Elias Gbadamosi: Can you tell us about your project and what the origin was?

Yanni Loukissas: In this program, we are developing a curriculum based on previous work our co-principal investigator Nisha Botchwey did to develop a youth advocacy program, called Youth Engagement and Action for Health (YEAH!), for middle school students around healthy communities. The new program will focus on disaster resilience and integrating community mapping workshops using Map Spot. Map Spot came out of a collaboration between data artist Jer Thorp and me to develop local spaces for grass-roots map-making, where people can creatively and collaboratively explore data. Map Spot empowers people to understand, but also challenge and even redefine the stories that maps and data tell about their lives and about the places they live. Youth will use Map Spot to develop and present infrastructure recommendations that can make their communities more resilient in the face of intersecting disasters.

Allen Hyde: This project also builds on a larger initiative at Georgia Tech, the Smart Sea Level Sensors project in Savannah, where we developed a strong relationship with the nonprofit Harambee House, Savannah State University and the city of Savannah Office of Sustainability.

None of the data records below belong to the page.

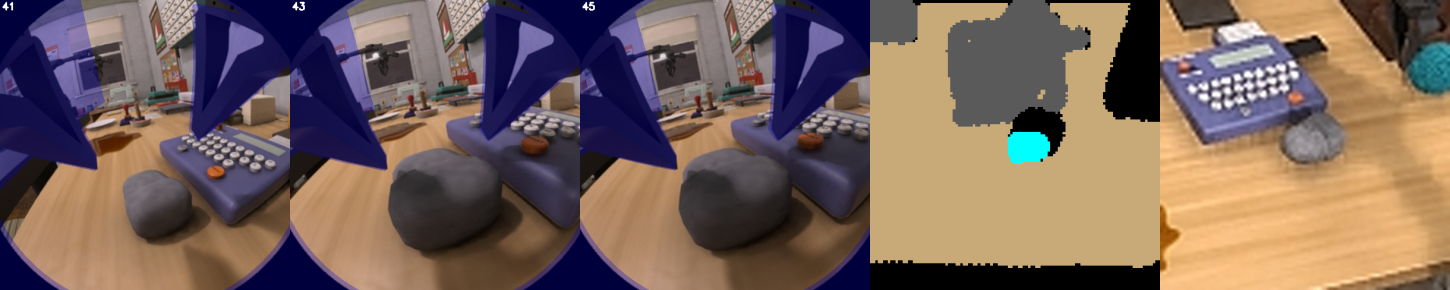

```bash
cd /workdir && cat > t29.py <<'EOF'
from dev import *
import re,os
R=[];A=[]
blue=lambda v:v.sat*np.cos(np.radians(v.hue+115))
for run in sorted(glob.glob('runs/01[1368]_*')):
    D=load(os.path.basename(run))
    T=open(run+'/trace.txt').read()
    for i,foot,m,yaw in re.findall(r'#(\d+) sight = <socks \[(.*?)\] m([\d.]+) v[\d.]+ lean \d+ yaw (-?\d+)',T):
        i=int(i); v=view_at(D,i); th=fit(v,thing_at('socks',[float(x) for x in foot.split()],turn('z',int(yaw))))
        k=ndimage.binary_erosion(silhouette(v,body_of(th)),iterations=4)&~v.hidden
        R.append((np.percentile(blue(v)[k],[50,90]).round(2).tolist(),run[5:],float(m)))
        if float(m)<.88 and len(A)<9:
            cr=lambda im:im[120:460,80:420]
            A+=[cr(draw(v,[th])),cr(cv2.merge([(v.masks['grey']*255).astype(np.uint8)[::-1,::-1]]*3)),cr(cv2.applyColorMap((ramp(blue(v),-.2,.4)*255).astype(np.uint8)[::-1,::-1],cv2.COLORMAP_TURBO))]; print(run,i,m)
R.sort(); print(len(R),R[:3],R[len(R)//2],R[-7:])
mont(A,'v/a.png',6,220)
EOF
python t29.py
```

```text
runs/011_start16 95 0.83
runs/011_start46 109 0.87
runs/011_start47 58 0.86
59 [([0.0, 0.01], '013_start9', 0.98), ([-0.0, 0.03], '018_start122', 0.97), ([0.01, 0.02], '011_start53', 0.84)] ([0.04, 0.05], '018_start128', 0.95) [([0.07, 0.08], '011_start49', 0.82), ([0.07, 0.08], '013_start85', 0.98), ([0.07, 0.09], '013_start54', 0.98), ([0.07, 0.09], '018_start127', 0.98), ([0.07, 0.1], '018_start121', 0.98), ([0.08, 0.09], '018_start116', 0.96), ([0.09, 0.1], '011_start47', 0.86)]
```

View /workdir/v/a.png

Through the planning grant phase, we identified that youth were a sizable yet vulnerable demographic in Savannah's West Side neighborhoods like Hudson Hill, and Harambee House prioritizes training youth to become future leaders in the fields of racial and environmental justice. We reached out to Savannah and Chatham County Public School System to pilot our program designed to help youth become advocates for disaster resilience and preparedness in their community: Youth Advocacy for Resilience to Disasters (YARDs).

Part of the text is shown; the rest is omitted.